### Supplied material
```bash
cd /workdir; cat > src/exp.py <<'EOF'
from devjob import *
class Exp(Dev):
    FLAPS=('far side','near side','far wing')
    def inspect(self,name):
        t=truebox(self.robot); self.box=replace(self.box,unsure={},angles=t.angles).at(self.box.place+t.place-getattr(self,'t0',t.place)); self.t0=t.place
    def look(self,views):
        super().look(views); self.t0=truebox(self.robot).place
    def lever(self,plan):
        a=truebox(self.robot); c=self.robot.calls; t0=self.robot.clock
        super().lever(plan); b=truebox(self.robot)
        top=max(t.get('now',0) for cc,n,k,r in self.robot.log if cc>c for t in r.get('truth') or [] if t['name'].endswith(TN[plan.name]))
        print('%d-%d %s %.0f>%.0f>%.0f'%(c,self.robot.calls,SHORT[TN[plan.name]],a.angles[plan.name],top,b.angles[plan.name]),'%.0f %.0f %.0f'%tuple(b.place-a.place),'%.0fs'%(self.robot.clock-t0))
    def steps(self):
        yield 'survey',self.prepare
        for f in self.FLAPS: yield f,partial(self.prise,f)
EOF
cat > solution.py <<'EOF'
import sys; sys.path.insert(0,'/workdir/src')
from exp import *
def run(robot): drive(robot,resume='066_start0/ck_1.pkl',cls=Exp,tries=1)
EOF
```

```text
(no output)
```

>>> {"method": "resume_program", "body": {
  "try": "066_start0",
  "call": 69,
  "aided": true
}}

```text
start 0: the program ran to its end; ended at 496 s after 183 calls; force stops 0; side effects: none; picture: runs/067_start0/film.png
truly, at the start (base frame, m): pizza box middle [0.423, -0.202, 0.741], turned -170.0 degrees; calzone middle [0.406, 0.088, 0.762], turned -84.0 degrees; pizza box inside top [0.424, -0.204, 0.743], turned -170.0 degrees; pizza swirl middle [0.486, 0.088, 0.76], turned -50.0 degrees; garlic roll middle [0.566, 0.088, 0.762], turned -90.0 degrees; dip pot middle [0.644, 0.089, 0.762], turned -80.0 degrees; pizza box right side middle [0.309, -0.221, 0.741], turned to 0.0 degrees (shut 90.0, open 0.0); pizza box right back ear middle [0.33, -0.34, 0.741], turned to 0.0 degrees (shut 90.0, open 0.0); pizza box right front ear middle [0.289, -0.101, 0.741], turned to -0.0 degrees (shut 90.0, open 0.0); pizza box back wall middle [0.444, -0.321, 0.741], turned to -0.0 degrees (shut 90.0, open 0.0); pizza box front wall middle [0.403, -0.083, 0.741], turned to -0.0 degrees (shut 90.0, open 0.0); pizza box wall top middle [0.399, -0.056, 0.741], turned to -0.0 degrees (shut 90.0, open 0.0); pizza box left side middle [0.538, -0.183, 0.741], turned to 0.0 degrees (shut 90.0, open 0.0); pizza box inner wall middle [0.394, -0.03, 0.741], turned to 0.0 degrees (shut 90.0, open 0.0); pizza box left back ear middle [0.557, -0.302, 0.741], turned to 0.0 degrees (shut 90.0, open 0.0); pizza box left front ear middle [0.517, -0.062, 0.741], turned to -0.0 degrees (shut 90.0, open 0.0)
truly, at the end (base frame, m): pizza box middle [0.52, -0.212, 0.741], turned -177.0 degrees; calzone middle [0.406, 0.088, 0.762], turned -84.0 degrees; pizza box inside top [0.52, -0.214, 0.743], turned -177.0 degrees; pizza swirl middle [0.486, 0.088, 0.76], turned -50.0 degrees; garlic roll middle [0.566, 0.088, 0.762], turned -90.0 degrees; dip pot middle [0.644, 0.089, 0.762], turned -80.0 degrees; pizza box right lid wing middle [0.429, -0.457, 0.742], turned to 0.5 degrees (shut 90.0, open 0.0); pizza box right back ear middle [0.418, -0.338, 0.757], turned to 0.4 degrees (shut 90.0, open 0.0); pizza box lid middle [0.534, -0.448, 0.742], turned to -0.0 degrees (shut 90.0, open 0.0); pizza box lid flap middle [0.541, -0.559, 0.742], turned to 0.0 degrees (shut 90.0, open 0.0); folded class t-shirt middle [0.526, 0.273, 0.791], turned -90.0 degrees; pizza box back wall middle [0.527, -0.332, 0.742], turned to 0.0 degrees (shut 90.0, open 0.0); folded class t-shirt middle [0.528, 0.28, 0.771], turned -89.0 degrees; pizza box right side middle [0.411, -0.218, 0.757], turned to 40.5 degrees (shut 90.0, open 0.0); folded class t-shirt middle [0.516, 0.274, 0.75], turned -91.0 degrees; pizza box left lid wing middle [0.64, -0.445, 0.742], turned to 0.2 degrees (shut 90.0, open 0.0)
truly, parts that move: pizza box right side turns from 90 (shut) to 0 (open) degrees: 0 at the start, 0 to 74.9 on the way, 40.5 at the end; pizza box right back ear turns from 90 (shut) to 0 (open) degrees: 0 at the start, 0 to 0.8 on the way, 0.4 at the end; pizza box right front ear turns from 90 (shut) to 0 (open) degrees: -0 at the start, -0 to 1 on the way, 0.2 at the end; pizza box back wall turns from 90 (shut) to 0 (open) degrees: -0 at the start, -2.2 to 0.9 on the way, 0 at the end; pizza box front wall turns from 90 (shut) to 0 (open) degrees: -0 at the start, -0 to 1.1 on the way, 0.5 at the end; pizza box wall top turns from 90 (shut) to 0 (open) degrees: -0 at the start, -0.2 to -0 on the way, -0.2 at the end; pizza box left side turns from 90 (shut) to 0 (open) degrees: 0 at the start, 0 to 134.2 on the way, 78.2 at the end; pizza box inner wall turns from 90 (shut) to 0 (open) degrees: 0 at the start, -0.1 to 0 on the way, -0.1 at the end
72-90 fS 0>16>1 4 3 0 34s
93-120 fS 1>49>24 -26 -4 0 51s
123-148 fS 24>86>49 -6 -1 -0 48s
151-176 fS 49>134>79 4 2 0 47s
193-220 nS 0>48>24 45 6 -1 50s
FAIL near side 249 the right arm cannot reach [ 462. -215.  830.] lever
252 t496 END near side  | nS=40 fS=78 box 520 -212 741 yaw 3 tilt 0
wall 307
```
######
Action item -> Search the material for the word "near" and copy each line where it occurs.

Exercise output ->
    FLAPS=('far side','near side','far wing')
FAIL near side 249 the right arm cannot reach [ 462. -215.  830.] lever
252 t496 END near side  | nS=40 fS=78 box 520 -212 741 yaw 3 tilt 0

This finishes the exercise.